Another things are the Game and Game.UI objects whose implementation I have not shown yet.
I’m still laying down the basics and changing the project structure to - for example - maybe separate the engine itself from the game in the future.

Speaking of refactoring, meanwhile I’m working hard on the Malison library which - if you remember the project introduction post - I’m maintaining now.
In short, I want to decouple it from the Glyph abstraction that puts a heavy constraint on the available text characters in the library. It also limits the users to use the given font or customize their fonts to fit the constraints of the Glyph enumerator.

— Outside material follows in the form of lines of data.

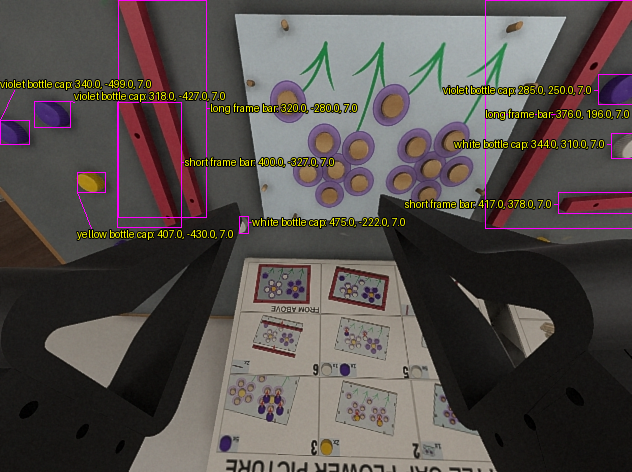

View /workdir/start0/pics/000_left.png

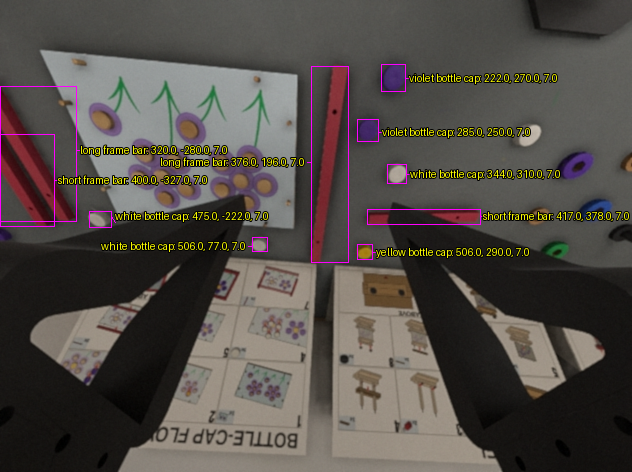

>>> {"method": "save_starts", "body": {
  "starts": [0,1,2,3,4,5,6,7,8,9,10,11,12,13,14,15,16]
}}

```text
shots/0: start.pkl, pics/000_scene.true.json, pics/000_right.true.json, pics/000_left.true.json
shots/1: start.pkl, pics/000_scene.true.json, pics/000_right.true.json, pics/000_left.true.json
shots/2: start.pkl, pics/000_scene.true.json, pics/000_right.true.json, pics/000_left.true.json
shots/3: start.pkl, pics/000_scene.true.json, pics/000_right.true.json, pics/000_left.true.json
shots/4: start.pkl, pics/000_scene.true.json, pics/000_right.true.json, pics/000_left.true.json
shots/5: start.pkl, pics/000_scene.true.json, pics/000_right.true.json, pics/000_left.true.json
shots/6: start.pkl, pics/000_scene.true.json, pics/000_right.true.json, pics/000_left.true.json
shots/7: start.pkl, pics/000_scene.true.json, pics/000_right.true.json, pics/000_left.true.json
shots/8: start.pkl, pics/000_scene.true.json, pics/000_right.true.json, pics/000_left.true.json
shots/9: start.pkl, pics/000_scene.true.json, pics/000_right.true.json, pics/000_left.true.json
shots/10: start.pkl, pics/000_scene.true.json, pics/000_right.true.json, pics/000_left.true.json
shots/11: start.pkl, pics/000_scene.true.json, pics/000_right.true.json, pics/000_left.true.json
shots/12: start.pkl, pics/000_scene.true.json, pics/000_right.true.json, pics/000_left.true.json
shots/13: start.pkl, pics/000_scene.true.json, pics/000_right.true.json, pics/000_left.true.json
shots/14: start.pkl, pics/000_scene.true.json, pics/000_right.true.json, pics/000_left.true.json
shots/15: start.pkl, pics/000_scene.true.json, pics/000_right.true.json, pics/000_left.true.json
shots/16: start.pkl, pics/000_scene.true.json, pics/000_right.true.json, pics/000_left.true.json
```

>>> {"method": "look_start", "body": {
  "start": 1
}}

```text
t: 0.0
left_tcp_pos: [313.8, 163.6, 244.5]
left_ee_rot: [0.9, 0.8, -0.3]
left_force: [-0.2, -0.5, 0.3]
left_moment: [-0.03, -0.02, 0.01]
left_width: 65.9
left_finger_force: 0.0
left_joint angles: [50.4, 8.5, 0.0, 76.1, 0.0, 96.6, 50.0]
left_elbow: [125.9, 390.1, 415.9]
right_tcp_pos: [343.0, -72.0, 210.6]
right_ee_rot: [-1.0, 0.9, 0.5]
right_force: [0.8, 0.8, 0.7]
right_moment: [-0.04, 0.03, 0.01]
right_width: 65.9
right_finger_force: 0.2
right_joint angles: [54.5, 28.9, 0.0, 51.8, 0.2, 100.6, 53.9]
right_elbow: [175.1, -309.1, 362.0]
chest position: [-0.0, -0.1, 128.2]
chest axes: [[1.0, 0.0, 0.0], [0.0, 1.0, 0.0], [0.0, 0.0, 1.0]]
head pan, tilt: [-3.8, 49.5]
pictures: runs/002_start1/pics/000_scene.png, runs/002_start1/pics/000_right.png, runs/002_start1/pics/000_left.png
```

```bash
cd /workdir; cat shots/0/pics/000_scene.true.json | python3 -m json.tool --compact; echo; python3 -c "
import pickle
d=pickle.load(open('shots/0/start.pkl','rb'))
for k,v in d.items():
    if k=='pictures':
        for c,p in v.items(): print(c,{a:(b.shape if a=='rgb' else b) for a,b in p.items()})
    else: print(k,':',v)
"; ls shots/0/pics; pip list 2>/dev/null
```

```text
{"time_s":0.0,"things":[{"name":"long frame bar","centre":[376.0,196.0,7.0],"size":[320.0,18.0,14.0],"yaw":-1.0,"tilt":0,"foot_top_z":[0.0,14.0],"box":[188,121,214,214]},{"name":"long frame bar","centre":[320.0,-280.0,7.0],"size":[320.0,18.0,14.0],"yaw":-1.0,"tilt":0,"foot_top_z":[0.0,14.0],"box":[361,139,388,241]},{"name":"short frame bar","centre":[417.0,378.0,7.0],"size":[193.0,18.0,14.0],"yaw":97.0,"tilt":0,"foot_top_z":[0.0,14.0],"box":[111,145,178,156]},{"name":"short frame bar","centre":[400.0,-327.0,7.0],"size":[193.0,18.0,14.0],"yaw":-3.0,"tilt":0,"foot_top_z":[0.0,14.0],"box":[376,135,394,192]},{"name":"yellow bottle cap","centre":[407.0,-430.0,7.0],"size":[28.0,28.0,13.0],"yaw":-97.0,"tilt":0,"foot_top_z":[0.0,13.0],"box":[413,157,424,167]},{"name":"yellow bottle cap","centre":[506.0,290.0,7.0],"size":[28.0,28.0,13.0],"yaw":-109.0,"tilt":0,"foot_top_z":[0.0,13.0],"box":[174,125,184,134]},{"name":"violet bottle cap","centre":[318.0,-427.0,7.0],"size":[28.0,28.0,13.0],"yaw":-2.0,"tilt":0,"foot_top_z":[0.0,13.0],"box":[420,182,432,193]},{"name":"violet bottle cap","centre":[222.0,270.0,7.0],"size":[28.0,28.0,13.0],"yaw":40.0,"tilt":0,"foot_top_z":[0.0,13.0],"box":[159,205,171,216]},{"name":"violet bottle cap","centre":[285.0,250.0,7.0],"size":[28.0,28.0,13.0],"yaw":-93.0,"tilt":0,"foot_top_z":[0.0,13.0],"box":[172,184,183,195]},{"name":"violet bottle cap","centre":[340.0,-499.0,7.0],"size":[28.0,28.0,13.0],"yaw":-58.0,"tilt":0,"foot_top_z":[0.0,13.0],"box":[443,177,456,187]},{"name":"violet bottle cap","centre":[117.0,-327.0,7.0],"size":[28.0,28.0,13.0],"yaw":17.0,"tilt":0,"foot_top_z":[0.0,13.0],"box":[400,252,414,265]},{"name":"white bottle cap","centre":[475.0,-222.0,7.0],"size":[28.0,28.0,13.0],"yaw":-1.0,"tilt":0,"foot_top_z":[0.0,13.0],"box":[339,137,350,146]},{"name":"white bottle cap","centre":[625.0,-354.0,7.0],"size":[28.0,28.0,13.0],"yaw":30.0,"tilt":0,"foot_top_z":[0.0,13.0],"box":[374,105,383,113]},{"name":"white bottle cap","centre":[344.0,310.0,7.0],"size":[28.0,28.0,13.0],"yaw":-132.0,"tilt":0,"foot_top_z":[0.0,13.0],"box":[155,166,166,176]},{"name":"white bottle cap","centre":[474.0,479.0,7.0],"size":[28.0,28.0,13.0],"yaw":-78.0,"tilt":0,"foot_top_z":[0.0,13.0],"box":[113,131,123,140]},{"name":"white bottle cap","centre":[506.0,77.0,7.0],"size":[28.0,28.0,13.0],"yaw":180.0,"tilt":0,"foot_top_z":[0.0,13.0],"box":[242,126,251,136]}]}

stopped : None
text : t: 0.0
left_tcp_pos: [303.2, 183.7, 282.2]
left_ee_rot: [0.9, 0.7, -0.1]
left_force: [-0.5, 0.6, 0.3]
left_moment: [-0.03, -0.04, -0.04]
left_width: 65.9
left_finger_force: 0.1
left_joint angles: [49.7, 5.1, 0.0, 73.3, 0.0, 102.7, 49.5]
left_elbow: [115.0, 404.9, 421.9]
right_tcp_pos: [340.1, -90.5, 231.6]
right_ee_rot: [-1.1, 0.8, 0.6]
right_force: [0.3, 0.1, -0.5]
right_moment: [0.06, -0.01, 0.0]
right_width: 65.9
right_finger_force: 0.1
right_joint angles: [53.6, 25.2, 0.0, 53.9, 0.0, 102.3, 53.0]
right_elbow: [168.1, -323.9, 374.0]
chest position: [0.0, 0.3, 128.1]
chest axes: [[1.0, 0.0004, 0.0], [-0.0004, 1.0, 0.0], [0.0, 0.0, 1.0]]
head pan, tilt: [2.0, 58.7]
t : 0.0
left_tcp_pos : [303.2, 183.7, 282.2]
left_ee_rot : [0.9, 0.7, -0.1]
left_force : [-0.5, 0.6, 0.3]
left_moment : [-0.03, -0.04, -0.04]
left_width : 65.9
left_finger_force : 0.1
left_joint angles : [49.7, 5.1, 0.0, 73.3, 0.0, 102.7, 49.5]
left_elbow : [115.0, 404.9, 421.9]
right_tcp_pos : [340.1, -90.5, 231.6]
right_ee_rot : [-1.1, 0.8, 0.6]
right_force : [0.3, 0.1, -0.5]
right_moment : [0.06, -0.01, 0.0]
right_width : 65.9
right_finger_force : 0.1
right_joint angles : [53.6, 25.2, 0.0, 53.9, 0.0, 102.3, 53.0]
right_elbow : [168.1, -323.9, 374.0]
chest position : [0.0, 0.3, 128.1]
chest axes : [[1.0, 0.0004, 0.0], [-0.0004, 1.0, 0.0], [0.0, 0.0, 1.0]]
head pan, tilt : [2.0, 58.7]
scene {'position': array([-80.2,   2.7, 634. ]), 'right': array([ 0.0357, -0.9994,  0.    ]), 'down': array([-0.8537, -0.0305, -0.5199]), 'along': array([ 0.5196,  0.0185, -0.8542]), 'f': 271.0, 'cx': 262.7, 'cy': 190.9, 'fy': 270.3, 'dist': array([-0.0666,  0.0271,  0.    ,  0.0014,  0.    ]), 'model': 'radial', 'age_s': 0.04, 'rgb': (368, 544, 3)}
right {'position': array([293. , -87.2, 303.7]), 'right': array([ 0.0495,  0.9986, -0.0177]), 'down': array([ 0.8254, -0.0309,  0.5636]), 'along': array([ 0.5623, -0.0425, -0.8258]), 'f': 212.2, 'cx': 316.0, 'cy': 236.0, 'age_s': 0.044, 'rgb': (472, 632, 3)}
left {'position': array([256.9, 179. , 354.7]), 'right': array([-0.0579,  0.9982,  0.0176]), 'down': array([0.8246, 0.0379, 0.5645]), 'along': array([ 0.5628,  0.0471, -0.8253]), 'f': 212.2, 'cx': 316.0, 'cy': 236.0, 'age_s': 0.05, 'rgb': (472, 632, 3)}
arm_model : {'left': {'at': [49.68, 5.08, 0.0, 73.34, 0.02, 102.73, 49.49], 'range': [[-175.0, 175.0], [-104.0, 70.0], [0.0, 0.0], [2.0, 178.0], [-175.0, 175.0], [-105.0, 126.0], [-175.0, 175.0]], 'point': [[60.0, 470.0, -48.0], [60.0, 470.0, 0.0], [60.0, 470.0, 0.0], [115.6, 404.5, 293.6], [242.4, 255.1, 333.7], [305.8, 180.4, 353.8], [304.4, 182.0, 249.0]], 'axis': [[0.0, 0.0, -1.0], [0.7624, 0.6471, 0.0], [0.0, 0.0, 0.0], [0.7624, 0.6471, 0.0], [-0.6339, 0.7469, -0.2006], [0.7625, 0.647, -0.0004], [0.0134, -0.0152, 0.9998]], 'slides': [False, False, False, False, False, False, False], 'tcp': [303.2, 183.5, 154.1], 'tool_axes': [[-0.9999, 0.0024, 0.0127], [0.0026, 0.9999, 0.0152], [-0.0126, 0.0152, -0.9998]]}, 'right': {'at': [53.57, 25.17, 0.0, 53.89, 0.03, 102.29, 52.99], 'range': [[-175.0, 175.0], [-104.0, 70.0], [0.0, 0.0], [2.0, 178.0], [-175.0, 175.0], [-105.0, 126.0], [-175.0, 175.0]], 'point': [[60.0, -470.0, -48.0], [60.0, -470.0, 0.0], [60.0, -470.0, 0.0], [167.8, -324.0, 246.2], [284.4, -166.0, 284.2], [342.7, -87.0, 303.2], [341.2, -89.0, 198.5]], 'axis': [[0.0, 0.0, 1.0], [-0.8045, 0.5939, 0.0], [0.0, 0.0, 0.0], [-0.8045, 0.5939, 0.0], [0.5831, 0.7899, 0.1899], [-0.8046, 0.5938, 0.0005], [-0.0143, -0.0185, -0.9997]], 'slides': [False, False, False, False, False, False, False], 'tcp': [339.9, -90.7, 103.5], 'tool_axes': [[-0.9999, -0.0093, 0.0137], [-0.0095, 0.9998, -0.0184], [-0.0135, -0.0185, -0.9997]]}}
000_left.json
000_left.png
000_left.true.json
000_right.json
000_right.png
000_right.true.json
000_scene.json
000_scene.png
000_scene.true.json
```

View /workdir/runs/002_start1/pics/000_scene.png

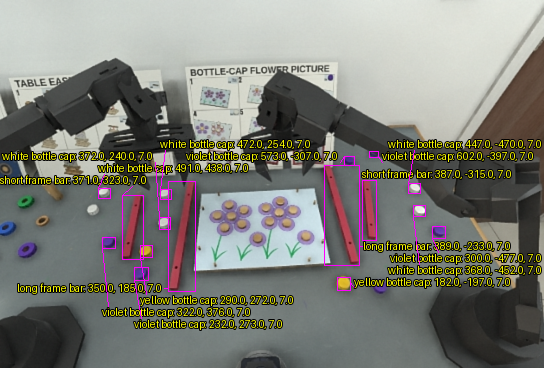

To clarify - that Glyph enumerator defines available characters in specific order that represents how the character in spritesheet for that font looks like.
Another troubling thing is the fact that the font’s encoding could not be changed because of that.

It’s a tightly coupled problem which I’ll have to deal with. If I want to allow usage of a custom font which in case of my game is - CP437 - and allow the support for it’s characters and encoding, which differ from font to font - there is no other way.

This change will also allow to switch the font sprite to actual non-text sprites quite easily if such need would arise.

Such is the result of me actually working on Malison and Bramble libraries from time to time, while implementing Praedium.

The good news is that I’ll end up with 2 more projects than I expected before entering the Daj się poznać competition.

That’s it for today. Next time I’ll maybe show you the results of my - hopefully - successful refactoring and explain the decisions I made there and how did they improve the library itself.

For those who missed it, here are the repositories for the projects:

  • Bramble - a set of utility classes such as Vector2D
  • Malison - terminal emulation library
  • Praedium - my actual project

For more information refer to the project introduction post.

Please don’t bite me for the lack of reasonable README.md files in the repositories - I’ll try to get around them soon.